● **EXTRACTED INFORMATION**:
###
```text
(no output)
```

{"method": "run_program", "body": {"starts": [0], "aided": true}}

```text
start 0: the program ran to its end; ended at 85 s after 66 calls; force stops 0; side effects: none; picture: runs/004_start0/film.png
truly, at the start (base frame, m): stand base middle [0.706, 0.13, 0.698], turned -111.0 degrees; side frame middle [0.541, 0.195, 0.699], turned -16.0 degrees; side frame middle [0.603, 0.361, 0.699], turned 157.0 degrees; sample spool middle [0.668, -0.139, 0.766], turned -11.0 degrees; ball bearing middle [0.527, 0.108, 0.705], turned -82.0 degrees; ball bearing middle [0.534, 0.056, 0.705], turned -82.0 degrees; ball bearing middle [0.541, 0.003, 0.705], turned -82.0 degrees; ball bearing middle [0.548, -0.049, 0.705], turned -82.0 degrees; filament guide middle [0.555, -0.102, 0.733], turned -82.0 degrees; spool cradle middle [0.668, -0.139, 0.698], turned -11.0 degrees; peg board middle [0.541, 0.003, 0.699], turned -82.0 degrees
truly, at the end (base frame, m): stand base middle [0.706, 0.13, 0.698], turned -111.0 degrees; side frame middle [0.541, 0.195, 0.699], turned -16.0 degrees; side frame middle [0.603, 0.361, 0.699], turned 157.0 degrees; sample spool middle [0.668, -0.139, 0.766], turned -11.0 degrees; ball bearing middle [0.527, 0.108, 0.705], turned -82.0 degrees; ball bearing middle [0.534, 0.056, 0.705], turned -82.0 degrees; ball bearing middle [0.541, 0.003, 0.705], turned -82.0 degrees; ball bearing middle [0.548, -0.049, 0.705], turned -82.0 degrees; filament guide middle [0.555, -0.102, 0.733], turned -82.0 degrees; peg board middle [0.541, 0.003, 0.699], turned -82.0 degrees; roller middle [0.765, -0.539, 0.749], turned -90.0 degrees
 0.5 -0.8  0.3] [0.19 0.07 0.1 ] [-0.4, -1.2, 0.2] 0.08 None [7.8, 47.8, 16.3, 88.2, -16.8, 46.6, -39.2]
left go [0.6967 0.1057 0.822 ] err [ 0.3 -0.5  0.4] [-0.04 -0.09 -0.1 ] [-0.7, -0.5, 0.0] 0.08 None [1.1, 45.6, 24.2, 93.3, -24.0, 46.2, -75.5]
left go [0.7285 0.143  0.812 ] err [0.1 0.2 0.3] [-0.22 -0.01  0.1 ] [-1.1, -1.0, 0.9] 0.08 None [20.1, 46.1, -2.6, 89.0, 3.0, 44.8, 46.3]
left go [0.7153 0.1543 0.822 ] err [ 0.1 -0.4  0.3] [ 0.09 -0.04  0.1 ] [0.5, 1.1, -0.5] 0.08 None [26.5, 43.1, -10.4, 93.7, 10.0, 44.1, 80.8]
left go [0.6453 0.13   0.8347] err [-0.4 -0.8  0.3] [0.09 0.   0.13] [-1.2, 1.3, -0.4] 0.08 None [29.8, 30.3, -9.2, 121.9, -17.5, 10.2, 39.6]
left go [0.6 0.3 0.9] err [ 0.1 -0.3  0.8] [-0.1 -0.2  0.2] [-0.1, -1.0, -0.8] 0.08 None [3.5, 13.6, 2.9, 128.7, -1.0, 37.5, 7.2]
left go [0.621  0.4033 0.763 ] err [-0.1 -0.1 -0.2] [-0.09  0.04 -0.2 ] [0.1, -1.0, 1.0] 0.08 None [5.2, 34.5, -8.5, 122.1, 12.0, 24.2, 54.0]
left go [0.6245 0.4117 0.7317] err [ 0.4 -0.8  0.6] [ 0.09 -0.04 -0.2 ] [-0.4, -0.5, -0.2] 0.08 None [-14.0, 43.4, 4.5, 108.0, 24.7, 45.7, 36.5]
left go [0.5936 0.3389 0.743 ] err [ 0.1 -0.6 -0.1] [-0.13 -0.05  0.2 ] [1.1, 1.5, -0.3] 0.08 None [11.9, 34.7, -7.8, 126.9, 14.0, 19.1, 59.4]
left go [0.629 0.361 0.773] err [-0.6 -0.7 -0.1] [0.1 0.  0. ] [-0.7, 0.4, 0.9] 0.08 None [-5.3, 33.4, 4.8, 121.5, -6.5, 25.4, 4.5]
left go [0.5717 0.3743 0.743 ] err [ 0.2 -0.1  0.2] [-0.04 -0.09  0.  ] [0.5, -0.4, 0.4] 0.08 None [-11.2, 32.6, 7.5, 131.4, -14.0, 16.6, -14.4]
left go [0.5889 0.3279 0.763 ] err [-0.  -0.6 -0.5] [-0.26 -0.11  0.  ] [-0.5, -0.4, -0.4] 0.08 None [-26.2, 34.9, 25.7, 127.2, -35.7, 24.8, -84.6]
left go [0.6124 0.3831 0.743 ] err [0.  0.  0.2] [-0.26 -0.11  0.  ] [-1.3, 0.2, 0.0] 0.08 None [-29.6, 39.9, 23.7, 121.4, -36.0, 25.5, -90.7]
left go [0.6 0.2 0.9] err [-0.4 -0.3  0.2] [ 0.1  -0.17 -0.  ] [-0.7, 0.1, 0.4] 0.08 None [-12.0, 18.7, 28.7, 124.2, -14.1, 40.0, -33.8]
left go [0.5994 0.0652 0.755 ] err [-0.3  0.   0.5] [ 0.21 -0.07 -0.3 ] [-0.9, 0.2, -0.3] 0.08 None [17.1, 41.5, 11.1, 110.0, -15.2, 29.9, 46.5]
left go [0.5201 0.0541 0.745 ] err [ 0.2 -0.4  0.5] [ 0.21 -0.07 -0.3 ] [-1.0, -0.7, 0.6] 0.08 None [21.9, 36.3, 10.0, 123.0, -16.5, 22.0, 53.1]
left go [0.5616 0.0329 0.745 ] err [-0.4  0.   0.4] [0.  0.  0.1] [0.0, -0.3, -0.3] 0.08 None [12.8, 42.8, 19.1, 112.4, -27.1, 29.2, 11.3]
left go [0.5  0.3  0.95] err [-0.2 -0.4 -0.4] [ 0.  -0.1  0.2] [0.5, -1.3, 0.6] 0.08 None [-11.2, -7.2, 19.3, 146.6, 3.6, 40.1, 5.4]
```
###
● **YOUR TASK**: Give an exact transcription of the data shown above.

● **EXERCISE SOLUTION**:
```text
(no output)
```

{"method": "run_program", "body": {"starts": [0], "aided": true}}

```text
start 0: the program ran to its end; ended at 85 s after 66 calls; force stops 0; side effects: none; picture: runs/004_start0/film.png
truly, at the start (base frame, m): stand base middle [0.706, 0.13, 0.698], turned -111.0 degrees; side frame middle [0.541, 0.195, 0.699], turned -16.0 degrees; side frame middle [0.603, 0.361, 0.699], turned 157.0 degrees; sample spool middle [0.668, -0.139, 0.766], turned -11.0 degrees; ball bearing middle [0.527, 0.108, 0.705], turned -82.0 degrees; ball bearing middle [0.534, 0.056, 0.705], turned -82.0 degrees; ball bearing middle [0.541, 0.003, 0.705], turned -82.0 degrees; ball bearing middle [0.548, -0.049, 0.705], turned -82.0 degrees; filament guide middle [0.555, -0.102, 0.733], turned -82.0 degrees; spool cradle middle [0.668, -0.139, 0.698], turned -11.0 degrees; peg board middle [0.541, 0.003, 0.699], turned -82.0 degrees
truly, at the end (base frame, m): stand base middle [0.706, 0.13, 0.698], turned -111.0 degrees; side frame middle [0.541, 0.195, 0.699], turned -16.0 degrees; side frame middle [0.603, 0.361, 0.699], turned 157.0 degrees; sample spool middle [0.668, -0.139, 0.766], turned -11.0 degrees; ball bearing middle [0.527, 0.108, 0.705], turned -82.0 degrees; ball bearing middle [0.534, 0.056, 0.705], turned -82.0 degrees; ball bearing middle [0.541, 0.003, 0.705], turned -82.0 degrees; ball bearing middle [0.548, -0.049, 0.705], turned -82.0 degrees; filament guide middle [0.555, -0.102, 0.733], turned -82.0 degrees; peg board middle [0.541, 0.003, 0.699], turned -82.0 degrees; roller middle [0.765, -0.539, 0.749], turned -90.0 degrees
 0.5 -0.8  0.3] [0.19 0.07 0.1 ] [-0.4, -1.2, 0.2] 0.08 None [7.8, 47.8, 16.3, 88.2, -16.8, 46.6, -39.2]
left go [0.6967 0.1057 0.822 ] err [ 0.3 -0.5  0.4] [-0.04 -0.09 -0.1 ] [-0.7, -0.5, 0.0] 0.08 None [1.1, 45.6, 24.2, 93.3, -24.0, 46.2, -75.5]
left go [0.7285 0.143  0.812 ] err [0.1 0.2 0.3] [-0.22 -0.01  0.1 ] [-1.1, -1.0, 0.9] 0.08 None [20.1, 46.1, -2.6, 89.0, 3.0, 44.8, 46.3]
left go [0.7153 0.1543 0.822 ] err [ 0.1 -0.4  0.3] [ 0.09 -0.04  0.1 ] [0.5, 1.1, -0.5] 0.08 None [26.5, 43.1, -10.4, 93.7, 10.0, 44.1, 80.8]
left go [0.6453 0.13   0.8347] err [-0.4 -0.8  0.3] [0.09 0.   0.13] [-1.2, 1.3, -0.4] 0.08 None [29.8, 30.3, -9.2, 121.9, -17.5, 10.2, 39.6]
left go [0.6 0.3 0.9] err [ 0.1 -0.3  0.8] [-0.1 -0.2  0.2] [-0.1, -1.0, -0.8] 0.08 None [3.5, 13.6, 2.9, 128.7, -1.0, 37.5, 7.2]
left go [0.621  0.4033 0.763 ] err [-0.1 -0.1 -0.2] [-0.09  0.04 -0.2 ] [0.1, -1.0, 1.0] 0.08 None [5.2, 34.5, -8.5, 122.1, 12.0, 24.2, 54.0]
left go [0.6245 0.4117 0.7317] err [ 0.4 -0.8  0.6] [ 0.09 -0.04 -0.2 ] [-0.4, -0.5, -0.2] 0.08 None [-14.0, 43.4, 4.5, 108.0, 24.7, 45.7, 36.5]
left go [0.5936 0.3389 0.743 ] err [ 0.1 -0.6 -0.1] [-0.13 -0.05  0.2 ] [1.1, 1.5, -0.3] 0.08 None [11.9, 34.7, -7.8, 126.9, 14.0, 19.1, 59.4]
left go [0.629 0.361 0.773] err [-0.6 -0.7 -0.1] [0.1 0.  0. ] [-0.7, 0.4, 0.9] 0.08 None [-5.3, 33.4, 4.8, 121.5, -6.5, 25.4, 4.5]
left go [0.5717 0.3743 0.743 ] err [ 0.2 -0.1  0.2] [-0.04 -0.09  0.  ] [0.5, -0.4, 0.4] 0.08 None [-11.2, 32.6, 7.5, 131.4, -14.0, 16.6, -14.4]
left go [0.5889 0.3279 0.763 ] err [-0.  -0.6 -0.5] [-0.26 -0.11  0.  ] [-0.5, -0.4, -0.4] 0.08 None [-26.2, 34.9, 25.7, 127.2, -35.7, 24.8, -84.6]
left go [0.6124 0.3831 0.743 ] err [0.  0.  0.2] [-0.26 -0.11  0.  ] [-1.3, 0.2, 0.0] 0.08 None [-29.6, 39.9, 23.7, 121.4, -36.0, 25.5, -90.7]
left go [0.6 0.2 0.9] err [-0.4 -0.3  0.2] [ 0.1  -0.17 -0.  ] [-0.7, 0.1, 0.4] 0.08 None [-12.0, 18.7, 28.7, 124.2, -14.1, 40.0, -33.8]
left go [0.5994 0.0652 0.755 ] err [-0.3  0.   0.5] [ 0.21 -0.07 -0.3 ] [-0.9, 0.2, -0.3] 0.08 None [17.1, 41.5, 11.1, 110.0, -15.2, 29.9, 46.5]
left go [0.5201 0.0541 0.745 ] err [ 0.2 -0.4  0.5] [ 0.21 -0.07 -0.3 ] [-1.0, -0.7, 0.6] 0.08 None [21.9, 36.3, 10.0, 123.0, -16.5, 22.0, 53.1]
left go [0.5616 0.0329 0.745 ] err [-0.4  0.   0.4] [0.  0.  0.1] [0.0, -0.3, -0.3] 0.08 None [12.8, 42.8, 19.1, 112.4, -27.1, 29.2, 11.3]
left go [0.5  0.3  0.95] err [-0.2 -0.4 -0.4] [ 0.  -0.1  0.2] [0.5, -1.3, 0.6] 0.08 None [-11.2, -7.2, 19.3, 146.6, 3.6, 40.1, 5.4]
```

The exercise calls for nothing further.